Im Vorstellungsgespräch die Frage nach der größten Schwäche – ein klassischer Moment, der vielen Bewerber:innen kalte Hände verursacht. Doch statt zu improvisieren oder eine Floskel aufzusagen, lohnt es sich, ehrlich, aber strategisch zu antworten. Denn niemand erwartet Perfektion – wohl aber Selbsterkenntnis und den Willen zur Weiterentwicklung.

Einige typische Schwächen tauchen immer wieder auf: „Ich kann mir Namen schlecht merken“, „Ich bin sehr direkt“ oder „Ich habe noch wenig Berufserfahrung“. Das ist völlig in Ordnung – solange man zeigt, dass man daran arbeitet. Wer etwa sagt: „Ich war früher oft zu schüchtern, um Konflikte anzusprechen, aber ich lerne gerade, besser für meine Meinung einzustehen“, gewinnt Sympathie durch Authentizität.
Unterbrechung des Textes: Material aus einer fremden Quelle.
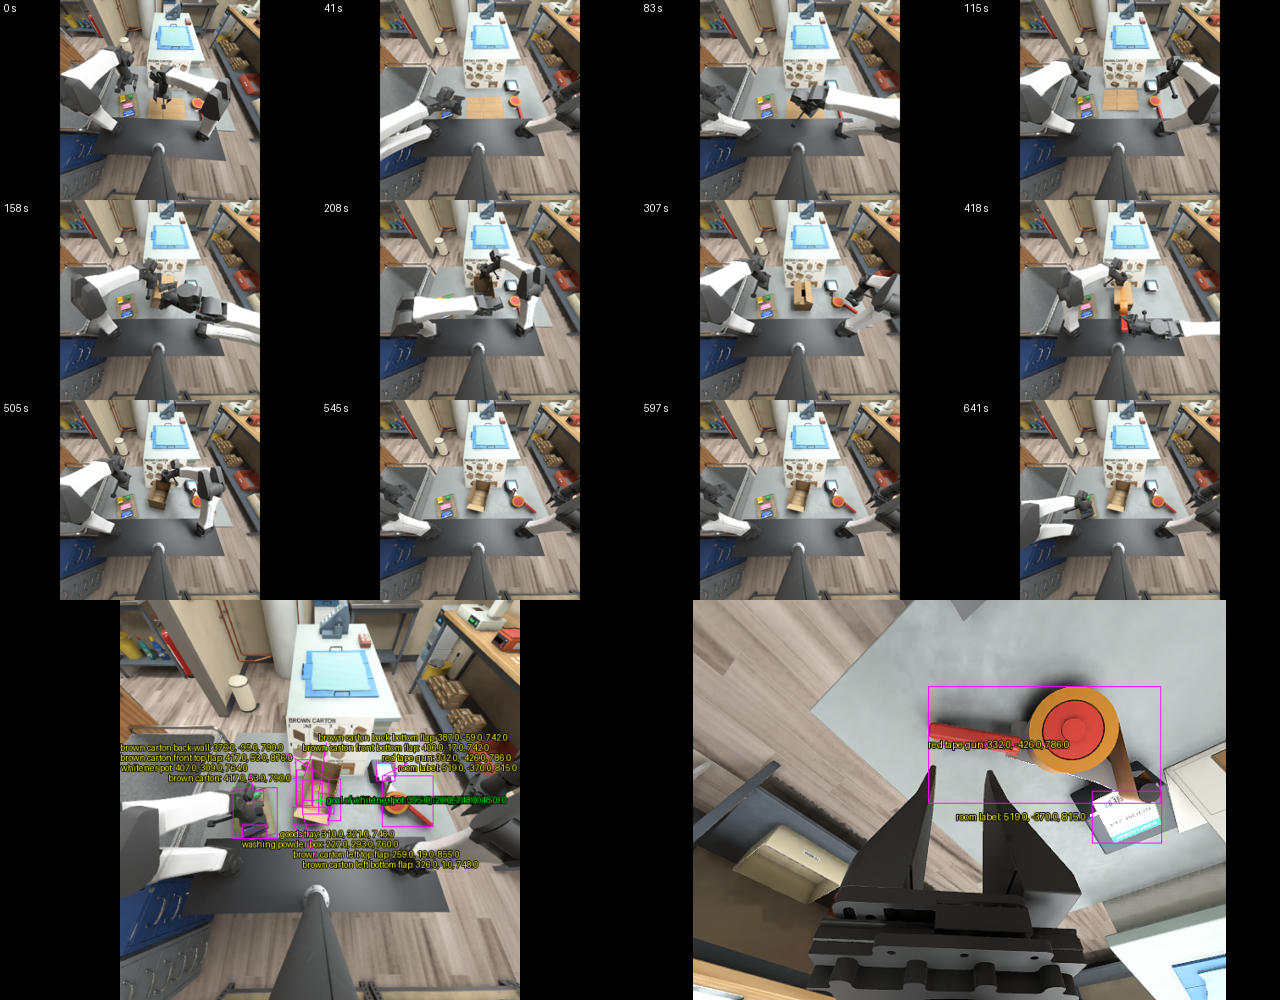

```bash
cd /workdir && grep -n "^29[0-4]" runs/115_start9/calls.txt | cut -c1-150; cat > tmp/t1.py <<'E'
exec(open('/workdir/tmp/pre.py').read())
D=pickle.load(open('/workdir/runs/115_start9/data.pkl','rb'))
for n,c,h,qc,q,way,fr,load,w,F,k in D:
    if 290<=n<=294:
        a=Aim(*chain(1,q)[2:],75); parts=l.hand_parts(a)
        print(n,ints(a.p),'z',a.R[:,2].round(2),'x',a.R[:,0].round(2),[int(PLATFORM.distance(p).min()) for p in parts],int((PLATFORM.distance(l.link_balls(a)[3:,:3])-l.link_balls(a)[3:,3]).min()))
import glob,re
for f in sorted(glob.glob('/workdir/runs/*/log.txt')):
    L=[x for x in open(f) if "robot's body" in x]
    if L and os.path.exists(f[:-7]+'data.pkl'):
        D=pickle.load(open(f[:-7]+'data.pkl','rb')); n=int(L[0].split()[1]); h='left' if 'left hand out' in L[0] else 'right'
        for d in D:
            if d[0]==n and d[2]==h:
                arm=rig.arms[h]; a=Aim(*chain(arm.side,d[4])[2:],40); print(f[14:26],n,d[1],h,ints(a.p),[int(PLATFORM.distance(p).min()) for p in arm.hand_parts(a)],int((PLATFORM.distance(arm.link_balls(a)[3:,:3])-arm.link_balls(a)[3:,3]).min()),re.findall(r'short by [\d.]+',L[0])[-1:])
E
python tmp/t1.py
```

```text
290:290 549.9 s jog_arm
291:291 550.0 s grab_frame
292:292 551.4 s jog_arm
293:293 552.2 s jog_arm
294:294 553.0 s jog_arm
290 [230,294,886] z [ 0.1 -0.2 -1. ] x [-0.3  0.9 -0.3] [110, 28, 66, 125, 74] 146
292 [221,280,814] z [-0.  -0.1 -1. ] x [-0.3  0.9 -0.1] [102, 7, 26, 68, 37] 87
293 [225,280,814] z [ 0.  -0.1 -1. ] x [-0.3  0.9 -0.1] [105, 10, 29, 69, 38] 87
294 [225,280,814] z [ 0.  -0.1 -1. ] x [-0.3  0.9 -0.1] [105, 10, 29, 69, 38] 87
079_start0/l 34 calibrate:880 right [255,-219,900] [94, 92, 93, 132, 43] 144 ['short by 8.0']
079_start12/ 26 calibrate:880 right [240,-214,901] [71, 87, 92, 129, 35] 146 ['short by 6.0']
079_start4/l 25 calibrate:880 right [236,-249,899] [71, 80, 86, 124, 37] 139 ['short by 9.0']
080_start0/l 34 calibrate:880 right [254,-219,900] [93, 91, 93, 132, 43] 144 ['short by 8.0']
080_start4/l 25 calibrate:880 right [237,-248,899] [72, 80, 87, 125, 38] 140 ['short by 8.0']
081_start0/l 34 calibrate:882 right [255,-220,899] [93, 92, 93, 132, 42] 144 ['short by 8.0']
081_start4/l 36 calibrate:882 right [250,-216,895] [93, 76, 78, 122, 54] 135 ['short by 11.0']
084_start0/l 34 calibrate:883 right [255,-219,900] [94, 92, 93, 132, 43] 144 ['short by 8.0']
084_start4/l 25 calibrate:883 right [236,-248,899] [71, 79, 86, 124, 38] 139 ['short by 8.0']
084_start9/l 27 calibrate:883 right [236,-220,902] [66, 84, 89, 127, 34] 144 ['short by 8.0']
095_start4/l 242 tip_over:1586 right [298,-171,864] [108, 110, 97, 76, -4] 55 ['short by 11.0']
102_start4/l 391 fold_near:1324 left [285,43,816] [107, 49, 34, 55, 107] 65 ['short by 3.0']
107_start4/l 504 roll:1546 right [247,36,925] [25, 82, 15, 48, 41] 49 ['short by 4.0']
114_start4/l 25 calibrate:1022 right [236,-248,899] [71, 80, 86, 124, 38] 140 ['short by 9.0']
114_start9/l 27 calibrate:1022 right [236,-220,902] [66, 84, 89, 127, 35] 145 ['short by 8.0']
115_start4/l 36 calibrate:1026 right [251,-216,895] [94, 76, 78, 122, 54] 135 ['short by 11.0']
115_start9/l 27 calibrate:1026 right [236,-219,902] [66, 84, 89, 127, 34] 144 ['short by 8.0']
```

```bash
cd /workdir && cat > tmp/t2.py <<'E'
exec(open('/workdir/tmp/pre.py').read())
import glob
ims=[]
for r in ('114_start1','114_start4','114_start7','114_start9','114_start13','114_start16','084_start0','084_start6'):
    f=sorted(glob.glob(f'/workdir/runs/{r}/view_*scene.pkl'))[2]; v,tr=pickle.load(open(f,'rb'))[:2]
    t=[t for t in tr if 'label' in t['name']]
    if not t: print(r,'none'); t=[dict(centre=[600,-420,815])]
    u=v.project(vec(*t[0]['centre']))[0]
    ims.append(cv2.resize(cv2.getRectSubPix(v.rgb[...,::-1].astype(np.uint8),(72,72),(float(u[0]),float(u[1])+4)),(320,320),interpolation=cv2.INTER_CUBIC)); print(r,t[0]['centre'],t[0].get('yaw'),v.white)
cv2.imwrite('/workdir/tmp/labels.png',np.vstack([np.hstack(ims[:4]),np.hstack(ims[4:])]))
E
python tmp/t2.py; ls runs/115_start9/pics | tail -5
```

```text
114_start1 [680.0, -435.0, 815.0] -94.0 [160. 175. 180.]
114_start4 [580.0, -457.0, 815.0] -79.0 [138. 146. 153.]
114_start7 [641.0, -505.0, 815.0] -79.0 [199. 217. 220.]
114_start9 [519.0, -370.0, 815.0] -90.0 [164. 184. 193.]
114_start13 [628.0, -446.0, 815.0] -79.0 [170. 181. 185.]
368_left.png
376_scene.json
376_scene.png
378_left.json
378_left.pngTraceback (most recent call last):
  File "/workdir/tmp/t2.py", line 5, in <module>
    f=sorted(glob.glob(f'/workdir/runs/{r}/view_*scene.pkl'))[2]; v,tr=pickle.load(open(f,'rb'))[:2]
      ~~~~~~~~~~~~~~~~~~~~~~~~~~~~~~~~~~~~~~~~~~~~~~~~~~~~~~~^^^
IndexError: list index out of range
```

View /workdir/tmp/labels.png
Andere Aussagen wie „Ich werde schnell nervös“ oder „Ich kann schlecht Nein sagen“ können zum Nachteil werden, wenn sie nicht mit einer positiven Gegenstrategie verbunden werden. Hier hilft ein Satz wie: „Ich merke, dass ich unter Druck manchmal unruhig werde – deshalb plane ich meine Aufgaben heute bewusster und achte auf klare Prioritäten.“

Auch wer noch wenig Erfahrung hat, kann punkten – indem er: sie Neugier und Lernbereitschaft betont. Und wer neigt, Aufgaben nicht zu delegieren, kann stattdessen von seiner Verantwortung gegenüber dem Team sprechen.

Der Schlüssel liegt darin, Schwächen nicht zu verstecken, sondern zu zeigen: Ich kenne mich, ich arbeite daran – und ich wachse daran. Genau das schätzen Arbeitgeber:innen mehr als jede perfekte Fassade.